Maybe, instead of hitting rewind or starting over, God could have built some kind of a ladder, something that goes really high into the sky, something very hard to climb, and told human beings that anyone who wants to get to God and escape from the broken world needs to climb the ladder, claw themselves away from the sin. Most people might not go to the effort of climbing, but some would, and then they could be saved. Lots of pagan religions over the centuries thought along these lines: climb a mountain, climb a pyramid, climb a ziggurat, go get closer to some god and away from the world.
But for God to give human beings a ladder to climb is not for God to fix a broken world, to repair the damage caused by sin. The human beings who got to the top of the ladder would still be wounded, weak, disordered, while the world below them would still be shattered by violence and corruption. So, no plan to build a ladder would be good enough to fix the problem.

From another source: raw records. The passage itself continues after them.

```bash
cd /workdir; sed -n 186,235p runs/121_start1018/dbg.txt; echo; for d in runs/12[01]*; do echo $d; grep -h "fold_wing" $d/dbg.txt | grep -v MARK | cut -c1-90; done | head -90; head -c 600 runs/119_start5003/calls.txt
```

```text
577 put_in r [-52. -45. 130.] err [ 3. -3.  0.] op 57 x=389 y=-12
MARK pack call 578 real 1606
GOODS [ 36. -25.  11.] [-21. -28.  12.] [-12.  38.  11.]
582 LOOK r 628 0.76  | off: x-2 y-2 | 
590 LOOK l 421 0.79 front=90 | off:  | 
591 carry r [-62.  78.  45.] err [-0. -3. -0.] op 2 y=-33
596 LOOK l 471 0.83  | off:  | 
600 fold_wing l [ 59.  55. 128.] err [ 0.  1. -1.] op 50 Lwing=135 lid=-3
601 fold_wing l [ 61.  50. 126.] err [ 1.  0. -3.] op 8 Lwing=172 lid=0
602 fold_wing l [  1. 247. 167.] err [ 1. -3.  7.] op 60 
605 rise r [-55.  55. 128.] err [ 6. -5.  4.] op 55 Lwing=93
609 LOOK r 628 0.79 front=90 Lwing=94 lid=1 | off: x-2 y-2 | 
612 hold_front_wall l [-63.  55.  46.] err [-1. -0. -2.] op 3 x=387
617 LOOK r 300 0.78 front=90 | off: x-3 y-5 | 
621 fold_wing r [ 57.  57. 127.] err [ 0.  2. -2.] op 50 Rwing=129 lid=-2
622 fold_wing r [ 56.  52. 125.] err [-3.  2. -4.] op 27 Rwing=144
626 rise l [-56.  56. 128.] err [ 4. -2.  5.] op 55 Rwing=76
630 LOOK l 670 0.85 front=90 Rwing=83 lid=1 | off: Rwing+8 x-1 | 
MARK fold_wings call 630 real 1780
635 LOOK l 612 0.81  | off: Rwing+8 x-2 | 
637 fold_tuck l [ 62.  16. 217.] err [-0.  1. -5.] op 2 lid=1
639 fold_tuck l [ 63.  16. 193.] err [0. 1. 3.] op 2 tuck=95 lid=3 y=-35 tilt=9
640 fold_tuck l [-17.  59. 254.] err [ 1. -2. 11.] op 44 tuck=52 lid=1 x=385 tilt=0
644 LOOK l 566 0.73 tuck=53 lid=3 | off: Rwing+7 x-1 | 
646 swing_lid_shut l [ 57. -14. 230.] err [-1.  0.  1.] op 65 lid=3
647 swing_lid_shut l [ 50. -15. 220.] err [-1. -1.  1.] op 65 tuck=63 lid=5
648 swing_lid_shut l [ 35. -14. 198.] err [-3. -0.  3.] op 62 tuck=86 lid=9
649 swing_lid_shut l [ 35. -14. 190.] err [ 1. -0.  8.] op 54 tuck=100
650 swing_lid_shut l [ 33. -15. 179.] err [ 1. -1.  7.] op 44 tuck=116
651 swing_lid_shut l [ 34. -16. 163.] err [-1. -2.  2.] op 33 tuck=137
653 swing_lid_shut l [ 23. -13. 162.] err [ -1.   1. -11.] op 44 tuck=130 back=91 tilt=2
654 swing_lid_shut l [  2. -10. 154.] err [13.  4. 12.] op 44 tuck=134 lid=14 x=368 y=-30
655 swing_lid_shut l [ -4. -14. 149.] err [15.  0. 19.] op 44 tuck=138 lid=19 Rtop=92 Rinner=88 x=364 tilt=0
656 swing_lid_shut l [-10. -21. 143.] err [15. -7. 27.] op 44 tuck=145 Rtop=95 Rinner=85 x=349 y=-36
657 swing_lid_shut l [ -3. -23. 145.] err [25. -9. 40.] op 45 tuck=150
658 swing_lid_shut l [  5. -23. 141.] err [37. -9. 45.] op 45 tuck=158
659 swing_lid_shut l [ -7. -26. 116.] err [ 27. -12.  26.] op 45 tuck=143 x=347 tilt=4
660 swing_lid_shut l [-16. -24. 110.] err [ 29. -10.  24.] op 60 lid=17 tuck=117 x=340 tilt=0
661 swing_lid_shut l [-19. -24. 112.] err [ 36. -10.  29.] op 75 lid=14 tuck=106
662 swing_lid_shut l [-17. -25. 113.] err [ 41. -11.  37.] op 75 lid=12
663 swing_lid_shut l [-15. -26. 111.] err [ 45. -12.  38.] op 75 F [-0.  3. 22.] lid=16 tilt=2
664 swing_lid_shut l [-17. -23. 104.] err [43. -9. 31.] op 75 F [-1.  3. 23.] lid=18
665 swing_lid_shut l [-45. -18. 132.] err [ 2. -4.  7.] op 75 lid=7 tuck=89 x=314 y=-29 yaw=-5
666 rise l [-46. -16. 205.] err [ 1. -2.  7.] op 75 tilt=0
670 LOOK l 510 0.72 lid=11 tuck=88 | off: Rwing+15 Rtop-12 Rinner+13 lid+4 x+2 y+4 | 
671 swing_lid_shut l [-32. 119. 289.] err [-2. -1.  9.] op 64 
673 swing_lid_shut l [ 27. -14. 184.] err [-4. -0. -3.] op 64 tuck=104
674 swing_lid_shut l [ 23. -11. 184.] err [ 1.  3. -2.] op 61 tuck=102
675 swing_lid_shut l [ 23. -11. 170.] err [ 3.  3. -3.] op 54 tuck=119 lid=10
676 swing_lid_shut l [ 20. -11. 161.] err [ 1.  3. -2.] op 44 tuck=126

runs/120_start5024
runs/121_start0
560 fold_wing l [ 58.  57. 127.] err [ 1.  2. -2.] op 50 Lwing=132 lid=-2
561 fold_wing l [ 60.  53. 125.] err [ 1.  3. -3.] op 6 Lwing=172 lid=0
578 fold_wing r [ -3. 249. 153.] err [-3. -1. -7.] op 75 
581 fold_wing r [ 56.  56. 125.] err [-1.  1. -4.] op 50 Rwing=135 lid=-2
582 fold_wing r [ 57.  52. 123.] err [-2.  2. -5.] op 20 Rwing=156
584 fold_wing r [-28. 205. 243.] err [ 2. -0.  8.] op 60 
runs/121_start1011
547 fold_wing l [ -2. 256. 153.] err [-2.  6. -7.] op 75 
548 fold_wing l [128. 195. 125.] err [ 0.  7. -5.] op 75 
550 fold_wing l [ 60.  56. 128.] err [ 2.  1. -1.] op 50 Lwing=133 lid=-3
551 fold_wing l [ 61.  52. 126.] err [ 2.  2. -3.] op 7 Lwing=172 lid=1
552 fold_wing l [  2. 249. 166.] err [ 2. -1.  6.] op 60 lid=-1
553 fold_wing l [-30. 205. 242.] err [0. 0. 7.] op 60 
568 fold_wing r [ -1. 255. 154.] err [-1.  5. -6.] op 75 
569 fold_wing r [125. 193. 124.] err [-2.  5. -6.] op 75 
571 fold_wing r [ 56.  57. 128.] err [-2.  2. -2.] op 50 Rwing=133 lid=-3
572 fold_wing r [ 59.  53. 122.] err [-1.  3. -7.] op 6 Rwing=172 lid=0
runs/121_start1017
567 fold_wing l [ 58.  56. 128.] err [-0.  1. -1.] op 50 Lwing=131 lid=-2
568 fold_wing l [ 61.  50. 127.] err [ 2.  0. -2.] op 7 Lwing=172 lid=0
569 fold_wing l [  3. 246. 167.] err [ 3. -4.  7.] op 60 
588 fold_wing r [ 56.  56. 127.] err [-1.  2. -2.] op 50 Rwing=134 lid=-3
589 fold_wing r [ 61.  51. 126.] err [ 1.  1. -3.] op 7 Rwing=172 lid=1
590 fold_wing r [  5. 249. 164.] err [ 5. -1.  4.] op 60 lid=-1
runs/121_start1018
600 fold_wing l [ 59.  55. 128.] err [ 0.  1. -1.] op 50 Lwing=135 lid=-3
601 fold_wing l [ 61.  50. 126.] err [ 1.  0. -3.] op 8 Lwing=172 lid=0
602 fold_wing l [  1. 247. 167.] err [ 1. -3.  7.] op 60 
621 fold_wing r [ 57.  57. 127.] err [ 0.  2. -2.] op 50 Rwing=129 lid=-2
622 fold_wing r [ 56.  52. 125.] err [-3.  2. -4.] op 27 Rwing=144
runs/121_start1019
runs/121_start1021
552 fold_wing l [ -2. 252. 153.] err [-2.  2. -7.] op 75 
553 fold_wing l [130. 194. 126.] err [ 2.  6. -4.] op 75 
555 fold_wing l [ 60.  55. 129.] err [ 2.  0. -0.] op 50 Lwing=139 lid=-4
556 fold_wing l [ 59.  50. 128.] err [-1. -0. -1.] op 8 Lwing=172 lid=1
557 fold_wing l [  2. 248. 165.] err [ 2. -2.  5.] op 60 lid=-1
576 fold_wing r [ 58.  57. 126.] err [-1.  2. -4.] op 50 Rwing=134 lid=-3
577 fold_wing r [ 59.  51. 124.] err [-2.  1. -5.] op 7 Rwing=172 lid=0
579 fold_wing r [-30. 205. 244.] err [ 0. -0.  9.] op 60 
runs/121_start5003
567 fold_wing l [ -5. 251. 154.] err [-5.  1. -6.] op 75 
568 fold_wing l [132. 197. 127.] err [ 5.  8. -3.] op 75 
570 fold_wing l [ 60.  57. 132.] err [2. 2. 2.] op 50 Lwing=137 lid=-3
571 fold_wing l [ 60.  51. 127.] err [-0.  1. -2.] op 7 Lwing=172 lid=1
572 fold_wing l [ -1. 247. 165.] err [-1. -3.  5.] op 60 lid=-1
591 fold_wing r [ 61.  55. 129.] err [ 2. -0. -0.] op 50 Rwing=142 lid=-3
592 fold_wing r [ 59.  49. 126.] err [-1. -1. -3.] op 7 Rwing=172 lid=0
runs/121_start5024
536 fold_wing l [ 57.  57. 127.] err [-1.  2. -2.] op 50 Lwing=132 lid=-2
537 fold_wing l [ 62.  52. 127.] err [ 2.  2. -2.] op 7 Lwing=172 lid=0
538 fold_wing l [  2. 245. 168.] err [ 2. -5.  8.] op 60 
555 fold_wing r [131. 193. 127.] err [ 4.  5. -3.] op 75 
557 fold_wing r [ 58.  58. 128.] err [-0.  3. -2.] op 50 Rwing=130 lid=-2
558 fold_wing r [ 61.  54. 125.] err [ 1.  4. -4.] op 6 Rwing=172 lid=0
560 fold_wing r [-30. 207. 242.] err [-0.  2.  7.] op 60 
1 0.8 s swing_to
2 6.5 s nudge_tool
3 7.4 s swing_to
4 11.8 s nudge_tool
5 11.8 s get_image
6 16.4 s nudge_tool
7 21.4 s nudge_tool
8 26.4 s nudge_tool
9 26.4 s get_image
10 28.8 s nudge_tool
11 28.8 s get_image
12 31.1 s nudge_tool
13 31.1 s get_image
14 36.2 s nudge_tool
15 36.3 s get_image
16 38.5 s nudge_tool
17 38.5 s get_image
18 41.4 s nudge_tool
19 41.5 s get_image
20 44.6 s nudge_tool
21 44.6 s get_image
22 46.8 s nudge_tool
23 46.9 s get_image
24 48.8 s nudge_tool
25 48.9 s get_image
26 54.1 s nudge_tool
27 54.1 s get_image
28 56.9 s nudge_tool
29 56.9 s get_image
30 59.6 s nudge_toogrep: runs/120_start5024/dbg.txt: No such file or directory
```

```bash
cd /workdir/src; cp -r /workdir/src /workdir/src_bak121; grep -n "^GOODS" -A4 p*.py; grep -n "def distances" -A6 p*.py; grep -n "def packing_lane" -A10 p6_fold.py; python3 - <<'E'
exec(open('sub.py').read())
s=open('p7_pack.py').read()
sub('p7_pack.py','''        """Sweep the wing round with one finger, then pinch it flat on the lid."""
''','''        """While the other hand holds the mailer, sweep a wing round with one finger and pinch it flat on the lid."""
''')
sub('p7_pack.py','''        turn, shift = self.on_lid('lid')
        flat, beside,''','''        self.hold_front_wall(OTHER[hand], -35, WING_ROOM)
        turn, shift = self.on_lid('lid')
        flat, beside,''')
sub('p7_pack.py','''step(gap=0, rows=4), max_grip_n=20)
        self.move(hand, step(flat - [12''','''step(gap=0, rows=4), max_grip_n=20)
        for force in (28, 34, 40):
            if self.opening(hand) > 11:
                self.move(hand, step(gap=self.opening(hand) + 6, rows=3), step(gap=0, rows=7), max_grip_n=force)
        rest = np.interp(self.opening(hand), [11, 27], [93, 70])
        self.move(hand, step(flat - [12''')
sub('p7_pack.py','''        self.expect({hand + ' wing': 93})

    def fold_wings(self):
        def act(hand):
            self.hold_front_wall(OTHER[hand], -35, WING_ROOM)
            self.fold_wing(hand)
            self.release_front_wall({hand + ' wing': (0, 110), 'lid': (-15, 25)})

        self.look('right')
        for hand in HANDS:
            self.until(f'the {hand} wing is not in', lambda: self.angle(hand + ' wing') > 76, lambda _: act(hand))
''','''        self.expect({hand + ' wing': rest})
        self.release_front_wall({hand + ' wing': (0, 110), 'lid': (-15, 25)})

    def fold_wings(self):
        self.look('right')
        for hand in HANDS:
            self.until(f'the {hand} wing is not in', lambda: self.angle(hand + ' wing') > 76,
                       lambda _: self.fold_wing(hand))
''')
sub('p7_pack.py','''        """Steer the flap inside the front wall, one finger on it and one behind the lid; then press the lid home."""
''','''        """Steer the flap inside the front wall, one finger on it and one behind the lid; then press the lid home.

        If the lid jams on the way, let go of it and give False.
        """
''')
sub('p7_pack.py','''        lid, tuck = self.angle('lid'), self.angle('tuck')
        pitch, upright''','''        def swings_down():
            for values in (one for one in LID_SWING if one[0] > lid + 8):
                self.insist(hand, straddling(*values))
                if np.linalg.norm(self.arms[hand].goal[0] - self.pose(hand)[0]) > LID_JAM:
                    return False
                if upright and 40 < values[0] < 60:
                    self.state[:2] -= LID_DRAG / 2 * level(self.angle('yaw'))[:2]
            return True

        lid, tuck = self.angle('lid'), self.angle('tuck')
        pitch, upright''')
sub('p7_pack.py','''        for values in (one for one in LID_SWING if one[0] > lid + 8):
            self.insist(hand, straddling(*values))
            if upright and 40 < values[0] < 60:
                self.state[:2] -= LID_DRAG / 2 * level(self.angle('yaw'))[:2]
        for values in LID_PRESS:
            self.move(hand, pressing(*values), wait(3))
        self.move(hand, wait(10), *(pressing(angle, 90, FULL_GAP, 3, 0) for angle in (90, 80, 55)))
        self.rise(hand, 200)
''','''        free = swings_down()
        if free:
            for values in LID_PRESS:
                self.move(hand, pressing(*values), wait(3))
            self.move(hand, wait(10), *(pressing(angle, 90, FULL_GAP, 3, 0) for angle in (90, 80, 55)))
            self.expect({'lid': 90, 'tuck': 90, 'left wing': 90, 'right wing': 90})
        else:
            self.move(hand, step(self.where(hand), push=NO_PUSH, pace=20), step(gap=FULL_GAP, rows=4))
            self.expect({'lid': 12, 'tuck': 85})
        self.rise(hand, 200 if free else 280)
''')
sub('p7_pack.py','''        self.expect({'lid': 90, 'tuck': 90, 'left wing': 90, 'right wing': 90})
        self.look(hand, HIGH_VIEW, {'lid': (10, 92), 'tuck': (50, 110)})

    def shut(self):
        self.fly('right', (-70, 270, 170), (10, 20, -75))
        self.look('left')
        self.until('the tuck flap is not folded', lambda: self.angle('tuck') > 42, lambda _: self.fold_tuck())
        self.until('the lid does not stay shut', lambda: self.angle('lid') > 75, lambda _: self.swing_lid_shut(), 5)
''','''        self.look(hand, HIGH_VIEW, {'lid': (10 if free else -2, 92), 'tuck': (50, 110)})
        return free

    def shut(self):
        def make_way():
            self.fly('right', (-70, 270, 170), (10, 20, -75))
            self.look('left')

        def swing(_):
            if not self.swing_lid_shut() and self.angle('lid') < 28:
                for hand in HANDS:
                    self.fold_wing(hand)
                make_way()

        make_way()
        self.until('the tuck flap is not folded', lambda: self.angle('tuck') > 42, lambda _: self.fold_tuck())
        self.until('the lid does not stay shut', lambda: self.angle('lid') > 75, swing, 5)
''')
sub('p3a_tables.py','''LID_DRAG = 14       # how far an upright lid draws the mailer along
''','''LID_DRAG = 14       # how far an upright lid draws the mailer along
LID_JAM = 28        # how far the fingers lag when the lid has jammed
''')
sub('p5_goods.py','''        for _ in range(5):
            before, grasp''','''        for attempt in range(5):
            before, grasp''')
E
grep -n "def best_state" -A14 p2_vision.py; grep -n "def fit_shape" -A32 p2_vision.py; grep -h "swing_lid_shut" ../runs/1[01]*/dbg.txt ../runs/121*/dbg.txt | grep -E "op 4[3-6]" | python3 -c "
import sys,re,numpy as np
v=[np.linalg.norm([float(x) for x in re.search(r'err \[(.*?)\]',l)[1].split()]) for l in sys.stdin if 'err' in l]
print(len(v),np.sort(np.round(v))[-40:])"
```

Maybe, instead of starting over or building a ladder, God could have given human beings a long list of rules to follow, rules about everything: family life, social life, even rules about how to worship, giving instructions to human beings about how to pray and what to sacrifice. Any human being who followed the rules would get saved. The Jewish people believe something along these lines, thinking that the law God gave Moses gives us a straight shot to salvation.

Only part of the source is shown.